The velocity v of a skydiver is well modeled by a differential equation:

m*dv/dt = mg - k*v^2

Where m is the mass of the skydiver, g = 9.8 m/s^2 is the gravitational constant, a k is the drag coefficient determined by the position of the diver during the dive. Consider a diver of mass m = 54 kg with a drag coefficient of 0.18 kg/m. Use Euler's method to determine how long it will take the diver to reach 95% of her terminal velocity after she jumps from the plane.

Homework Equations



Euler's method:
y[k+1] = y[k] + f(t[k],y[k])*DeltaT

The Attempt at a Solution



I placed the constants into the equation to get:
dv/dt = (529.2 - 0.18*v^2) / 54

Then, using Euler's method with a very small delta T, I find terminal velocity to be 54.2218. This would mean that the diver reaches 95% of terminal velocity at approximately 51.5107.
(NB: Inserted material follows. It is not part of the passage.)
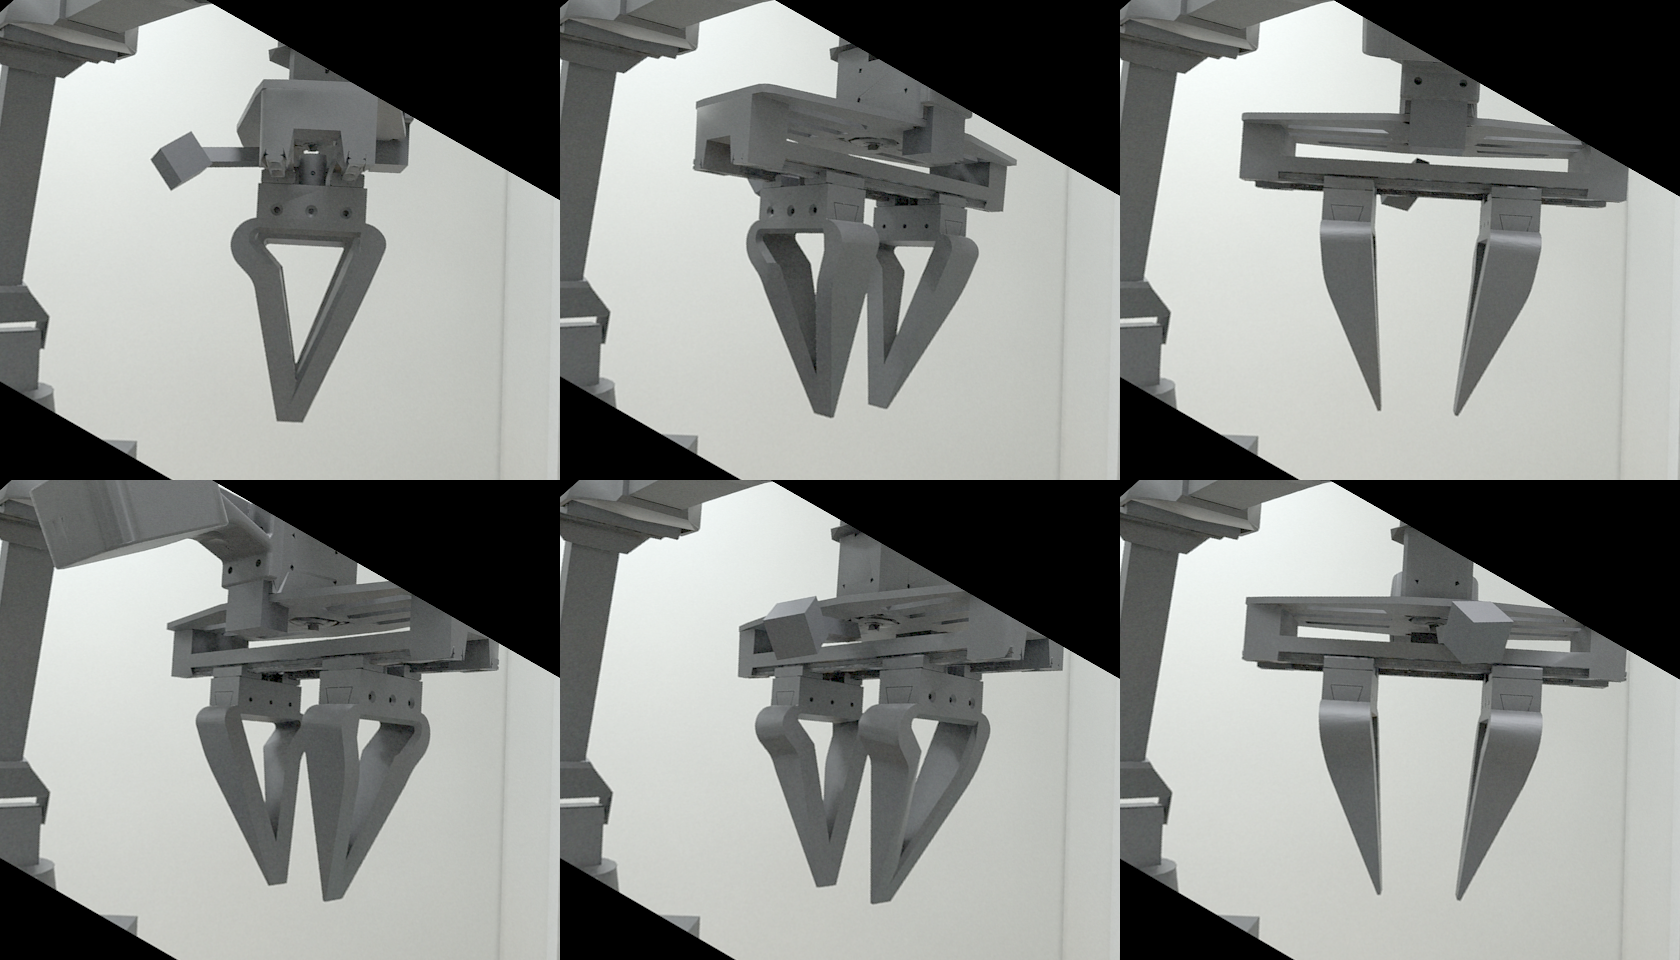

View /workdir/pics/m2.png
1) Is this the correct way of approaching the problem? Is my terminal velocity correct?
2) From here I suppose I would just find the point where y[n] = 51.5107?

If anyone can help me I would greatly appreciate it!

Sure, terminal velocity is where dv/dt=0. You don't even need the numerical solution to find the terminal velocity. So that part looks ok, and yes, find where y[n] = 51.51.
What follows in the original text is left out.